The increasing importance of intangible assets helps us to explain this. Small- or medium-sized firms have an easier time protecting intellectual property when they are privately held. And, big firms (like Amazon, Google, Facebook, and Microsoft) with their economies of scale and scope can capture spillovers and exploit synergies more effectively, making it attractive for them to acquire private firms before they go public. The result is more equity finance, more M&A, and fewer public companies.
Aggregate data are consistent with the view that mature firms laden with tangible assets find debt finance relatively attractive. For example, according to the Financial Accounts of the United States, net equity issuance has been well below zero since late 2009. Importantly, S&P500 stock buybacks and dividends account for far more than this entire net decline (see Figure 7 here). The result is an increase in the ratios of debt to the book value of equity.
The shifting composition of investment poses a number of important challenges. For policymakers, one question is how to ensure that there is sufficient intangible investment. This raises a whole host of difficult issues about the government’s role in subsidizing and protecting the production of intangible assets. Here we have little to say.
On the structure of finance, however, we are guardedly optimistic. We view the increased reliance on private equity (relative to public equity and to C&I loans) as a natural consequence of the changing composition of the capital stock. Rather than signaling over-regulation of the public markets or of banks, it likely reflects a healthy evolution of the financial system in response to changing needs of the economy. And, with venture capital and private equity firms taking over the screening and monitoring functions of banks, there is no reason to believe that capital allocation is less efficient.

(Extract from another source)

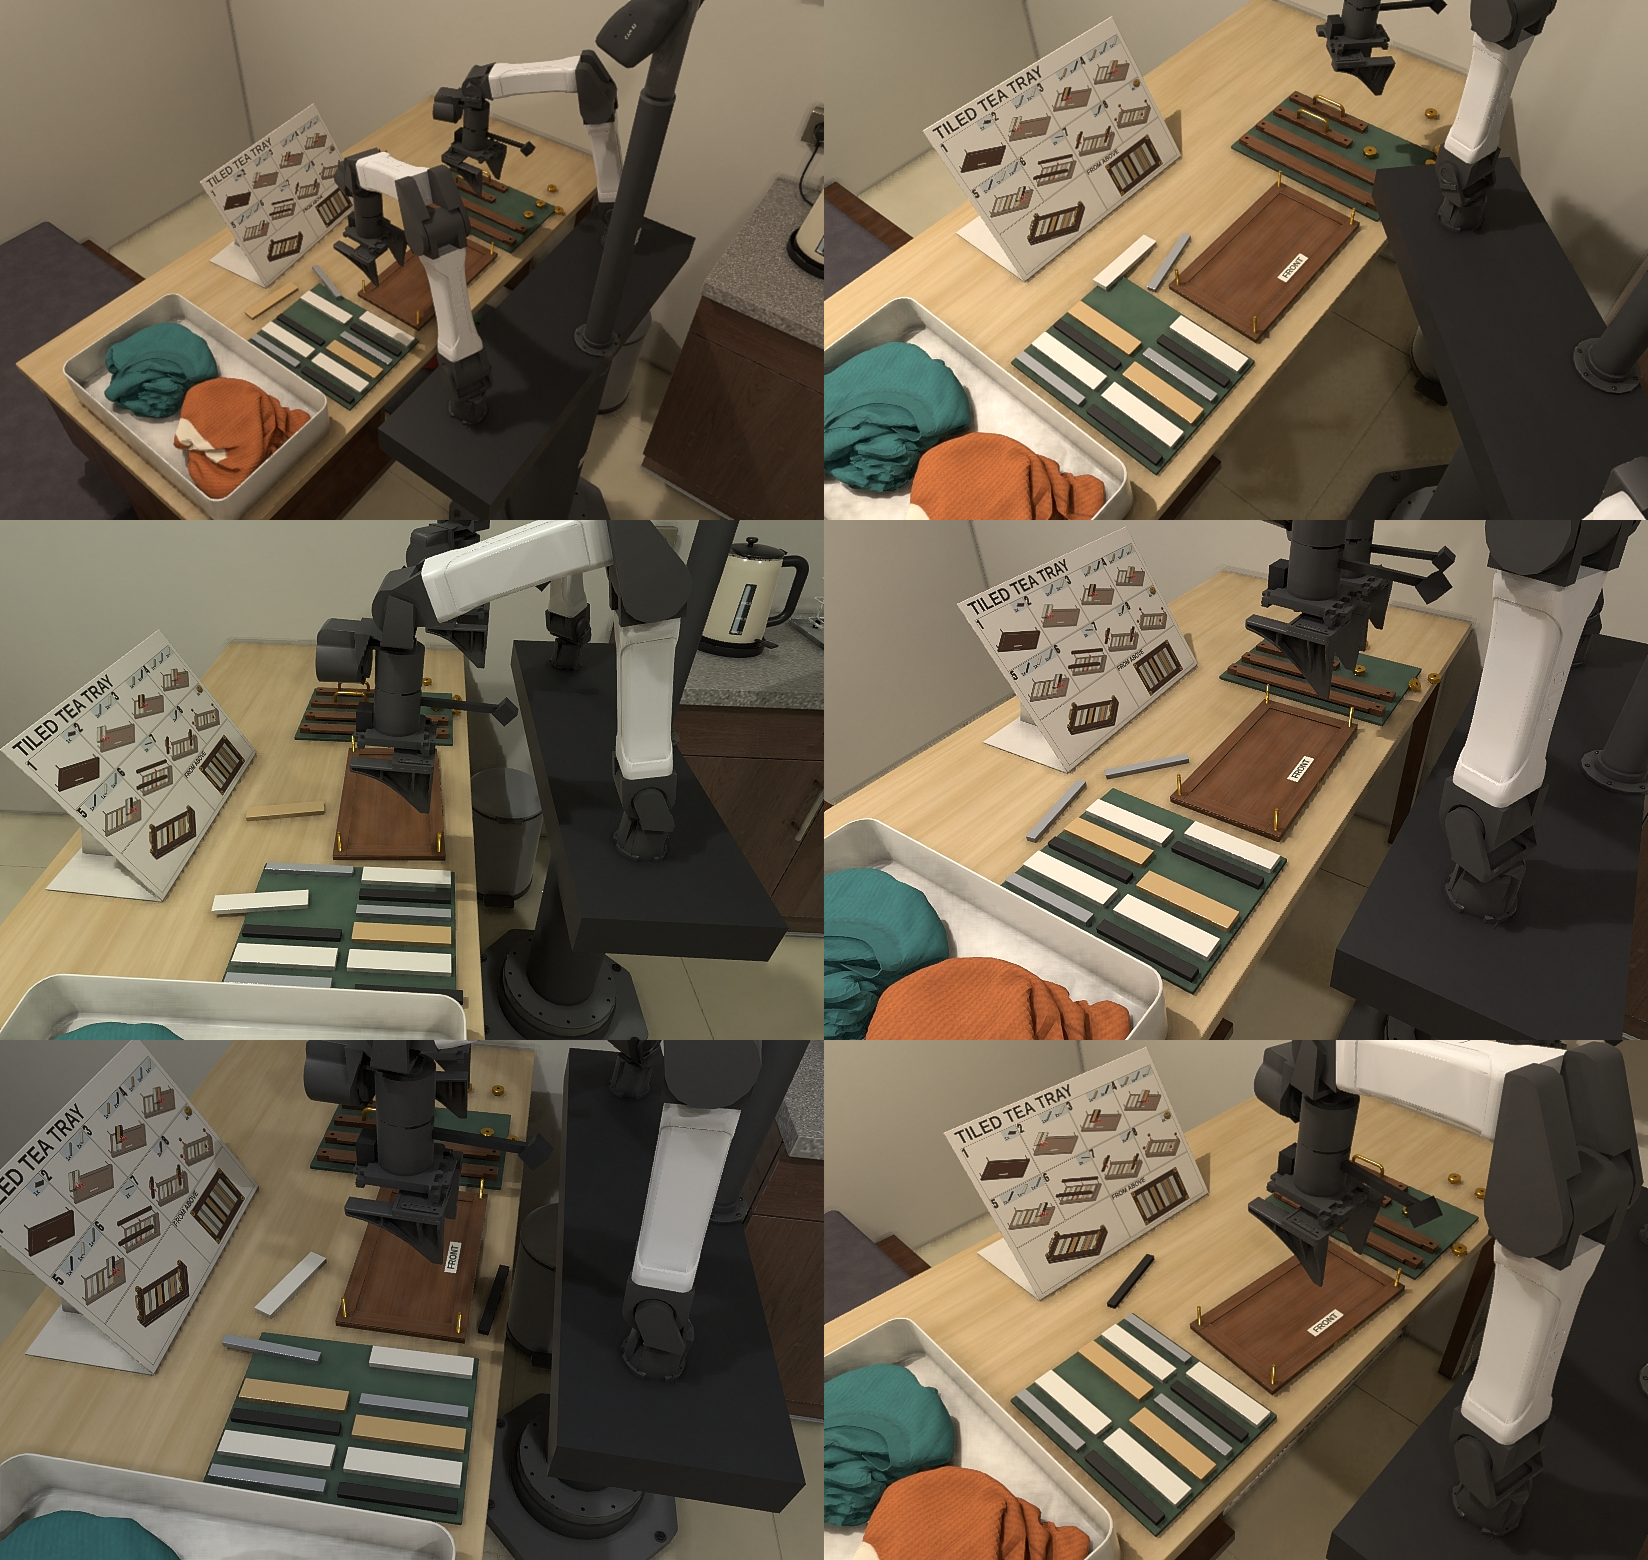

That said, we do have one concern: the behavior of banks. A recent paper by Dell’Ariccia, Kadysrzhanova, Minoui and Ratnovski documents that as the stock of intangible assets has increased, banks have shifted the composition of their loan portfolios. Specifically, they substitute a combination of residential real estate loans (with tangible collateral) and safe assets for commercial loans. Without proper monitoring and sufficient capital buffers, these common exposures (combined with a decline in diversification) can reduce the resilience of the entire financial system.
Finally, while it is important to ensure that healthy firms can finance projects that bring both private and social benefits, this need not mean either more debt or more public equity issuance. Indeed, just as we welcome the golden age of private equity, we are wary of proposals to increase the “access” of small and medium-sized business to debt finance. Greater reliance on debt typically makes the financial system more vulnerable.